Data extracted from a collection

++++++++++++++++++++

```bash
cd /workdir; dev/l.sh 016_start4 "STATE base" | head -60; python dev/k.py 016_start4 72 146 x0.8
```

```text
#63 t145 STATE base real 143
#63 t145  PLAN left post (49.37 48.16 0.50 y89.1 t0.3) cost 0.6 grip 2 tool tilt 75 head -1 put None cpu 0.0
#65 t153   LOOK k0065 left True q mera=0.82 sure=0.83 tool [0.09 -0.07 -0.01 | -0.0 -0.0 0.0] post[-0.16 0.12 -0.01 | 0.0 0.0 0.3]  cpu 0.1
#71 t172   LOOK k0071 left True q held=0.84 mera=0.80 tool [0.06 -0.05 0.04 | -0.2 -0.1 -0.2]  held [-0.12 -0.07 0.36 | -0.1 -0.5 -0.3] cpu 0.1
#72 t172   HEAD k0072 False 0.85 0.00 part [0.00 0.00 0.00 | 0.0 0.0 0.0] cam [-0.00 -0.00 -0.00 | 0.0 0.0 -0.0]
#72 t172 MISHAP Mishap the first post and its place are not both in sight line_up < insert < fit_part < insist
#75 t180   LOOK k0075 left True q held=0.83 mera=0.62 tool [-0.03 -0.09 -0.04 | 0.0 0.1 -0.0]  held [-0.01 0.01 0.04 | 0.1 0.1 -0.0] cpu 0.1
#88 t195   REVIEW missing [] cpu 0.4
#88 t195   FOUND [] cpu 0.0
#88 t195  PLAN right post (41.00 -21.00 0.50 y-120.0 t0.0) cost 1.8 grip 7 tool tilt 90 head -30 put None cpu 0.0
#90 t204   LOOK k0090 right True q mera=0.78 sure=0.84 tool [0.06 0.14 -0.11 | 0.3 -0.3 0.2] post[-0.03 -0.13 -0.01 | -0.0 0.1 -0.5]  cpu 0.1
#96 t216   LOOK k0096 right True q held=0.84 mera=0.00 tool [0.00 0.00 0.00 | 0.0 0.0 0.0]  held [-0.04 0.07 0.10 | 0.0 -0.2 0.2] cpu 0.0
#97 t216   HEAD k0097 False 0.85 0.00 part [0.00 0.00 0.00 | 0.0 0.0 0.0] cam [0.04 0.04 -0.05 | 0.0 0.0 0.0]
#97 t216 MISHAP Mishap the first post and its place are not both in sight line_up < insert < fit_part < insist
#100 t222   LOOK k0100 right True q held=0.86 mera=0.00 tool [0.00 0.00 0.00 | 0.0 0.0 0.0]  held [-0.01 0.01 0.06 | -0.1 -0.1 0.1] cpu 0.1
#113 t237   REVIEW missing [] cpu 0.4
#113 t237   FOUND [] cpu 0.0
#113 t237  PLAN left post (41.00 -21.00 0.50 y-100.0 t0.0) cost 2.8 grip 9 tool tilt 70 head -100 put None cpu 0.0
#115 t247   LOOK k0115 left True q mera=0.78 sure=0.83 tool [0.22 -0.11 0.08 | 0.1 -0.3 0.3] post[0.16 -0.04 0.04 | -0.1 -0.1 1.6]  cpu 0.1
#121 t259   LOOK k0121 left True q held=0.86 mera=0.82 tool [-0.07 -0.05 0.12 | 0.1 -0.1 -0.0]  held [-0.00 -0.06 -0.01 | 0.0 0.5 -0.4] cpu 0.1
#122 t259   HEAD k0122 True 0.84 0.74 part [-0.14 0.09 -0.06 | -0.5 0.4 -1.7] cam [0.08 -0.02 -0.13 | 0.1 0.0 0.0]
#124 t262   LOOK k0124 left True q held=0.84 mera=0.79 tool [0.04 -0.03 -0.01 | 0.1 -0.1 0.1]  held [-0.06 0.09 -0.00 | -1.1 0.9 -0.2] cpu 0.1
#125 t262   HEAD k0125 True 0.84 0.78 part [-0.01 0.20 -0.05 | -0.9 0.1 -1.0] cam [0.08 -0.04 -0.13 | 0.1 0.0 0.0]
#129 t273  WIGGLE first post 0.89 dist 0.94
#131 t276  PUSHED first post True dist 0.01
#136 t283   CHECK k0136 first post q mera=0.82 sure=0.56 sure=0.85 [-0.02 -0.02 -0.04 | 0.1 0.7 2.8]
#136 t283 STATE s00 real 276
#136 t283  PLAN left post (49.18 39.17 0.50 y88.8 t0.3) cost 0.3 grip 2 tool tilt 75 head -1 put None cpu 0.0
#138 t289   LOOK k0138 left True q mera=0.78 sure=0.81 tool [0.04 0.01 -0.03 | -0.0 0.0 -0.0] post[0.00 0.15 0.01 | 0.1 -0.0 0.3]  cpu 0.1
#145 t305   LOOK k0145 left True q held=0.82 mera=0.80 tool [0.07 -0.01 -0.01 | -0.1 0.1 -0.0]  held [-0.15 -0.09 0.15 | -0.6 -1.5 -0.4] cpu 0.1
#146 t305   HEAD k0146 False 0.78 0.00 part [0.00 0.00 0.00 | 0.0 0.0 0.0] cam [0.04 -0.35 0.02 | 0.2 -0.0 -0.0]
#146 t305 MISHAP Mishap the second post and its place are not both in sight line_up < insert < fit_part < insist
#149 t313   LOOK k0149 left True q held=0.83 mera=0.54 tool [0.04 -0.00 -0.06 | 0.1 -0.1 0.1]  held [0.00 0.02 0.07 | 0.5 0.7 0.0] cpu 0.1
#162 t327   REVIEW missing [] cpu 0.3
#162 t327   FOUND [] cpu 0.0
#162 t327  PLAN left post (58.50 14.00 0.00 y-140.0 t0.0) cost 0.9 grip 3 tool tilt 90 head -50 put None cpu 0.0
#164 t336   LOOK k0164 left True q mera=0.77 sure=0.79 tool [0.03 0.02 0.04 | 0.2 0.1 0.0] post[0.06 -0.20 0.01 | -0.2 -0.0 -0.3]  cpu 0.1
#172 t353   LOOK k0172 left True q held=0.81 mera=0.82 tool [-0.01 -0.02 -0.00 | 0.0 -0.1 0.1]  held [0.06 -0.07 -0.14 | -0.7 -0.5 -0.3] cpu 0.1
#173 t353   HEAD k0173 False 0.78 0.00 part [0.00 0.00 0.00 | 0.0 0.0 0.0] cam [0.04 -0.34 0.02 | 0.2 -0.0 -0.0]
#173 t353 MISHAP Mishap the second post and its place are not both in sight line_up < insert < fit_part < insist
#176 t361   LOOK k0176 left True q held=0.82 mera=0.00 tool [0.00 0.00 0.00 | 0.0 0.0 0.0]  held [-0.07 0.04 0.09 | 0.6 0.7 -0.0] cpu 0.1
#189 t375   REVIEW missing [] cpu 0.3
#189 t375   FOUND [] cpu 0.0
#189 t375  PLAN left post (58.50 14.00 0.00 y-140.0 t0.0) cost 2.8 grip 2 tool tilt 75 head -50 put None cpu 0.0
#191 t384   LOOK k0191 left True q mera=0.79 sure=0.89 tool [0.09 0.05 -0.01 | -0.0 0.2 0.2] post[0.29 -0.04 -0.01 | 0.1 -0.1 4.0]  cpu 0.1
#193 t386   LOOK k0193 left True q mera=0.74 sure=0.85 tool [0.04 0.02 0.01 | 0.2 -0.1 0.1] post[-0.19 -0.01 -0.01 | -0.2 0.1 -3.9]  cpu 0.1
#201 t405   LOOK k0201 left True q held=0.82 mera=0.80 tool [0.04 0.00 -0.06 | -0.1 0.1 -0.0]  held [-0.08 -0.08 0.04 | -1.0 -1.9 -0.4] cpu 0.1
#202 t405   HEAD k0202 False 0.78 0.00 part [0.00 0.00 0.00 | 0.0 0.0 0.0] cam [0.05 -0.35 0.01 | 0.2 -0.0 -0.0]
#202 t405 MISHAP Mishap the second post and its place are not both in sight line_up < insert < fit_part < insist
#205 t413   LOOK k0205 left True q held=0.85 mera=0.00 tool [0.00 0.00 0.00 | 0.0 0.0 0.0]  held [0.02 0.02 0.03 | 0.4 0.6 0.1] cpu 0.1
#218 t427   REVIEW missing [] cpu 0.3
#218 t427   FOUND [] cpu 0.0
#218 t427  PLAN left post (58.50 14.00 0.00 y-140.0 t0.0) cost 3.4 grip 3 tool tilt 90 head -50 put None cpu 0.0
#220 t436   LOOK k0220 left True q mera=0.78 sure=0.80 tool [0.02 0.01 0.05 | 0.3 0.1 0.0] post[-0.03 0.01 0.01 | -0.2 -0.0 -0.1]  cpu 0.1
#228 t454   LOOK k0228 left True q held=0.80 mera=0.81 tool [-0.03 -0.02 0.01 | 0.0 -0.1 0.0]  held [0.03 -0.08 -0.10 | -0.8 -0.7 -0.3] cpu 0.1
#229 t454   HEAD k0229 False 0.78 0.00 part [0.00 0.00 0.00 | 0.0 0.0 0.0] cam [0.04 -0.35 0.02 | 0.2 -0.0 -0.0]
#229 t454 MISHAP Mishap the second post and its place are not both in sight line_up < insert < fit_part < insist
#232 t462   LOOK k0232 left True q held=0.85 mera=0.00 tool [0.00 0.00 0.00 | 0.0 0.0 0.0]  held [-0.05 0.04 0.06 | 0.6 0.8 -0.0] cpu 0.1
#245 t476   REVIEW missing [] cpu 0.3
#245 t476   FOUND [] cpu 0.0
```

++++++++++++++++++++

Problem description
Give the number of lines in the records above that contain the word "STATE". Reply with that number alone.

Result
3